Though her family’s discouragement didn’t deter their daughter from the path of a music career, Teng also attributes her personal interests as well as the content of her signature literate lyrics to her parents’ influence.
“I think that it’s important to my parents that their kids be intellectual in some way and to present themselves as intelligent, empathetic human beings,” Teng said. “So I think that it does come across in my music that they instilled that in me. It is something that I genuinely want to communicate: […] there’s also something really important to look at in the wider world and to be involved in where humanity is going and to figure out what my place is in it.”
Certainly the sort of intellectual discourse that Teng strives to achieve in her songs branched into all aspects of the making of “Aims,” including her decision to use a map depicting population changes in Detroit — her home during her musical hiatus — for the album’s cover art.
“When I look at that map, … there was the notion that that map looks like so many other things, [such as depicting] some people who are really trying to work together across Democrat-Republican lines,” Teng said. “Also that map [made me think] this accounts for a lot of things that are going on in the world right now. You can look and first [think], ‘Wow, there’s a lot of bad stuff going on.’ It can seem like [the people of Detroit] should just give up. On the other hand, you can look closer and say, ‘You know, people are really fighting their way to stay on top of [it].’”

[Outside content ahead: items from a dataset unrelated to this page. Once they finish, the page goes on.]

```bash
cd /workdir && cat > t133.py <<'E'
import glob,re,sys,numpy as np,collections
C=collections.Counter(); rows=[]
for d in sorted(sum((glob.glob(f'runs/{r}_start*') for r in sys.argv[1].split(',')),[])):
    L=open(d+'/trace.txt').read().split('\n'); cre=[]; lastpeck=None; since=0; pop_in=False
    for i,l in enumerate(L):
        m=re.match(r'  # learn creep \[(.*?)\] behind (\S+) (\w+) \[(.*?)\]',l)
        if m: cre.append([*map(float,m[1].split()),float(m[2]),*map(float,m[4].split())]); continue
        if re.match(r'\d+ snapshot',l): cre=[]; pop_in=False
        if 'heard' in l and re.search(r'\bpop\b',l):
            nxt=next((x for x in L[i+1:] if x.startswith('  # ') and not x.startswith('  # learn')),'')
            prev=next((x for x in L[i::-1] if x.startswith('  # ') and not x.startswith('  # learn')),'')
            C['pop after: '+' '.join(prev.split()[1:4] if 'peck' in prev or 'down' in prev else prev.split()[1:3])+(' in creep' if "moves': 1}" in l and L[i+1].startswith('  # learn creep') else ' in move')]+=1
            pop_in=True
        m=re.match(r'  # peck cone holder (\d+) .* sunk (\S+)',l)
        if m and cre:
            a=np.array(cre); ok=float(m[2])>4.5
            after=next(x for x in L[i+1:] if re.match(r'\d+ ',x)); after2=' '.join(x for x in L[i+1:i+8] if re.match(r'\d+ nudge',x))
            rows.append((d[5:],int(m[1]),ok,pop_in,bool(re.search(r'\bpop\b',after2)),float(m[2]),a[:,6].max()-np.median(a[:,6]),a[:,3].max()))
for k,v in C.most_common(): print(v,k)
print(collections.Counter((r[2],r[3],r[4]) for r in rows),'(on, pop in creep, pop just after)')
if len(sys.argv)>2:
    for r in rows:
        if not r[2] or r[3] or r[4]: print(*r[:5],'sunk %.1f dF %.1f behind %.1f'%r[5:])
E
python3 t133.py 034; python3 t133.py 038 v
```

Indeed, this describes her message in “Aims” in a nutshell. Teng sings in her latest single “Level Up,” “Begin again/ Dynamite the dam on the flow/ … / Lord, we are all cinders/ From a fire burning long ago/ But here it is the knock knock knock of your own heart that matters.” The Renaissance woman’s novel approach to music and her vision to shape the world into a better place makes her a standout — not to mention that she may be the only musician who knows how to use “sustainability” in a sentence several times coherently.